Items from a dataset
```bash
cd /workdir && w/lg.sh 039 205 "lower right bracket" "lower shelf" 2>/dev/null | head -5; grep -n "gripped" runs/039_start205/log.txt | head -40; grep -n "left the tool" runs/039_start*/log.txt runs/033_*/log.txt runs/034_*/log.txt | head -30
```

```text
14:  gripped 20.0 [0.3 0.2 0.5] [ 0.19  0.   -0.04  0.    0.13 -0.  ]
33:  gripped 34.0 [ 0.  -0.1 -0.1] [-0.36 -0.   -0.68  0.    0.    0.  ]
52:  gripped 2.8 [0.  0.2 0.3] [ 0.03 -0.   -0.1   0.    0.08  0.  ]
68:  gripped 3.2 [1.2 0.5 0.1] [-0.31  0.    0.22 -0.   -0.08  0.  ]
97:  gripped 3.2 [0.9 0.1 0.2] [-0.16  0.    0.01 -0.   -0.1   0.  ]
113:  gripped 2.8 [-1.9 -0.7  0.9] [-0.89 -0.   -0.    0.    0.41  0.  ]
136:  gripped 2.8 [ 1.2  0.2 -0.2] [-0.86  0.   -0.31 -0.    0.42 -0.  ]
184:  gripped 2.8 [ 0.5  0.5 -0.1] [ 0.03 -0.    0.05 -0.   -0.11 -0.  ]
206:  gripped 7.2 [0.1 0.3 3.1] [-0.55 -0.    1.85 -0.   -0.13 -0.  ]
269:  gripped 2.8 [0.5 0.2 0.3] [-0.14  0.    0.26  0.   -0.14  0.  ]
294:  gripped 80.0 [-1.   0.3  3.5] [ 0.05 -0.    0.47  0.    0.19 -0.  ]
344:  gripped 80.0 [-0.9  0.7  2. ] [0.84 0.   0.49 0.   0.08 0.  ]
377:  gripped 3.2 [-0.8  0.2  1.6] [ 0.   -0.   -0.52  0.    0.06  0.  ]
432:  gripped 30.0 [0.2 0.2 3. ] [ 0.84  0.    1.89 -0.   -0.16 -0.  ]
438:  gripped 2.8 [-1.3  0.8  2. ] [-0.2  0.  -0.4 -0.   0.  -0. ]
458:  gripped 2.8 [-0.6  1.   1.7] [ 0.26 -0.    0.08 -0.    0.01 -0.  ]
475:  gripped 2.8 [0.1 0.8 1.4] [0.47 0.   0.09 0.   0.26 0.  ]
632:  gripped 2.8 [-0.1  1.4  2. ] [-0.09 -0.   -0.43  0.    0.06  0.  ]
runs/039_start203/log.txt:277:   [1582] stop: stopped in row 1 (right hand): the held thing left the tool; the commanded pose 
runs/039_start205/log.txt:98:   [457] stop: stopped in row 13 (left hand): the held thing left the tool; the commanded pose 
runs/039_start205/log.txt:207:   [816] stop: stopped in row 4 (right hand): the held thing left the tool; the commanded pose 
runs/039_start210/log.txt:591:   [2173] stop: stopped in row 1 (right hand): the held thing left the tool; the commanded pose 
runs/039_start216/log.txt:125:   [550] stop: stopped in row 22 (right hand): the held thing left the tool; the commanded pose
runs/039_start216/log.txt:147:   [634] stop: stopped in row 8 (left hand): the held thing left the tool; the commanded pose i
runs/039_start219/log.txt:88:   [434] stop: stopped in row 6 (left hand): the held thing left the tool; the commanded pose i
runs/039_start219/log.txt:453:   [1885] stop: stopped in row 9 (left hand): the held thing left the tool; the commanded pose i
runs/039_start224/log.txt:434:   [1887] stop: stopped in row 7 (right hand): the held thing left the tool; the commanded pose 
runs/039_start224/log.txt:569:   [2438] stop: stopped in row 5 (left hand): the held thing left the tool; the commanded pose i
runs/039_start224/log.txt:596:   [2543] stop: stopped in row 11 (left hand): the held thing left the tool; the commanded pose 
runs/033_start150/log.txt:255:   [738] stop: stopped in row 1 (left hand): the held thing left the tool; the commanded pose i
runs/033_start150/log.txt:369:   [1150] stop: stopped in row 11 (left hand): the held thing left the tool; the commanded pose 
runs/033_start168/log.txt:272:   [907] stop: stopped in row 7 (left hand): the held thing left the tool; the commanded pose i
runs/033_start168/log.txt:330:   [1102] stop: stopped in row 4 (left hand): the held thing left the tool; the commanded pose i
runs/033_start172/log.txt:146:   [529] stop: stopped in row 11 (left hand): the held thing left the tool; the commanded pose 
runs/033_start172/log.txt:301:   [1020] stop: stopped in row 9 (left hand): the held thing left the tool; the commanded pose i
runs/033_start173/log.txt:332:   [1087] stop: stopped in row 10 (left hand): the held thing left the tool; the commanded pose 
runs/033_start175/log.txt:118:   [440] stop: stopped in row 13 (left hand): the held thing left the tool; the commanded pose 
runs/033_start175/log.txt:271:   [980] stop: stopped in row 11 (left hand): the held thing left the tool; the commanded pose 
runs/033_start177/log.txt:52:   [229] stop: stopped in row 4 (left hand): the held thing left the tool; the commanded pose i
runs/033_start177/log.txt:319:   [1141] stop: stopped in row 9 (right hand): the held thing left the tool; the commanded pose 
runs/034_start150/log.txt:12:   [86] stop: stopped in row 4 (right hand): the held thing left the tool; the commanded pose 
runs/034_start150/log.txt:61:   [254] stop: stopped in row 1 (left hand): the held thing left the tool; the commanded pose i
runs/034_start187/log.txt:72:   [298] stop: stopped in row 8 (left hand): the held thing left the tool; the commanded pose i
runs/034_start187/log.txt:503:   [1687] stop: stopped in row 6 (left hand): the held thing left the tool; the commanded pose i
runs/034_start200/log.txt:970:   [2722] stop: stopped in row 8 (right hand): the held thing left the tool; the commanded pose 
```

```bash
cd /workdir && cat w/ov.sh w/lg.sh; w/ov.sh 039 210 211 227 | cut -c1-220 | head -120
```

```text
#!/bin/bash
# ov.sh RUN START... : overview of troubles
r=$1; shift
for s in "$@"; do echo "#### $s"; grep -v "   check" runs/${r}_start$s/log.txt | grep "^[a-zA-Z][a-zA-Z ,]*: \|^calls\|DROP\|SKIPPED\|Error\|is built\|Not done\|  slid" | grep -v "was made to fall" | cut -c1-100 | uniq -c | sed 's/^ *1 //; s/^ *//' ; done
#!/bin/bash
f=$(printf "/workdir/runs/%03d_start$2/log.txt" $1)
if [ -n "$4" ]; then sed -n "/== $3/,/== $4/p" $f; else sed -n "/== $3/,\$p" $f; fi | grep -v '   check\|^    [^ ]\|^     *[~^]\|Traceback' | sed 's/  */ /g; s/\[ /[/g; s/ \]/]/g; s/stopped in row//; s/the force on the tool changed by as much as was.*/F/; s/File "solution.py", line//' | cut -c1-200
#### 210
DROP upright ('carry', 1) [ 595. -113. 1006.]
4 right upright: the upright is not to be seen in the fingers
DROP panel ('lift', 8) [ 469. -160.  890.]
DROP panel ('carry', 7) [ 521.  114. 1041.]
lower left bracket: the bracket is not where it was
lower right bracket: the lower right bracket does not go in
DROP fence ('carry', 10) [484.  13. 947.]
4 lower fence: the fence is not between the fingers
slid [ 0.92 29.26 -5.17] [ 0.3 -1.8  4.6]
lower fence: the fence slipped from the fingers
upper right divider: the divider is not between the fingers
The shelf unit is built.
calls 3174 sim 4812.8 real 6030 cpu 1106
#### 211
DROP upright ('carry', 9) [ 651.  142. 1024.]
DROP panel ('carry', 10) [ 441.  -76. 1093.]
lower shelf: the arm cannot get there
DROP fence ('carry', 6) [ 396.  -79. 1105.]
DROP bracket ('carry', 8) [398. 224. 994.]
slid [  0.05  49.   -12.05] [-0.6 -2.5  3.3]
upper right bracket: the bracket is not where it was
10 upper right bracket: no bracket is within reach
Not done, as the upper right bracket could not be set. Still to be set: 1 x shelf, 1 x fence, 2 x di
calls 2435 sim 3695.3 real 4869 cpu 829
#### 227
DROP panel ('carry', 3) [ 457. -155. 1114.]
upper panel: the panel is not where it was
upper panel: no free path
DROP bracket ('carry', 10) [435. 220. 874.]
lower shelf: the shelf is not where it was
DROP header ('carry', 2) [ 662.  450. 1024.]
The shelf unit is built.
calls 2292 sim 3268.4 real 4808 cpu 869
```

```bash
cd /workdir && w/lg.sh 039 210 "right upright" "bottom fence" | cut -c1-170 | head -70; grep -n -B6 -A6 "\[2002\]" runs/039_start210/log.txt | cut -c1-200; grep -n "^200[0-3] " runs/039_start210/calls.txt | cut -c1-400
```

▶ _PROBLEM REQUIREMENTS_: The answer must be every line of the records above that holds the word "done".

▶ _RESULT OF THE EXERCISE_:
for s in "$@"; do echo "#### $s"; grep -v "   check" runs/${r}_start$s/log.txt | grep "^[a-zA-Z][a-zA-Z ,]*: \|^calls\|DROP\|SKIPPED\|Error\|is built\|Not done\|  slid" | grep -v "was made to fall" | cut -c1-100 | uniq -c | sed 's/^ *1 //; s/^ *//' ; done
Not done, as the upper right bracket could not be set. Still to be set: 1 x shelf, 1 x fence, 2 x di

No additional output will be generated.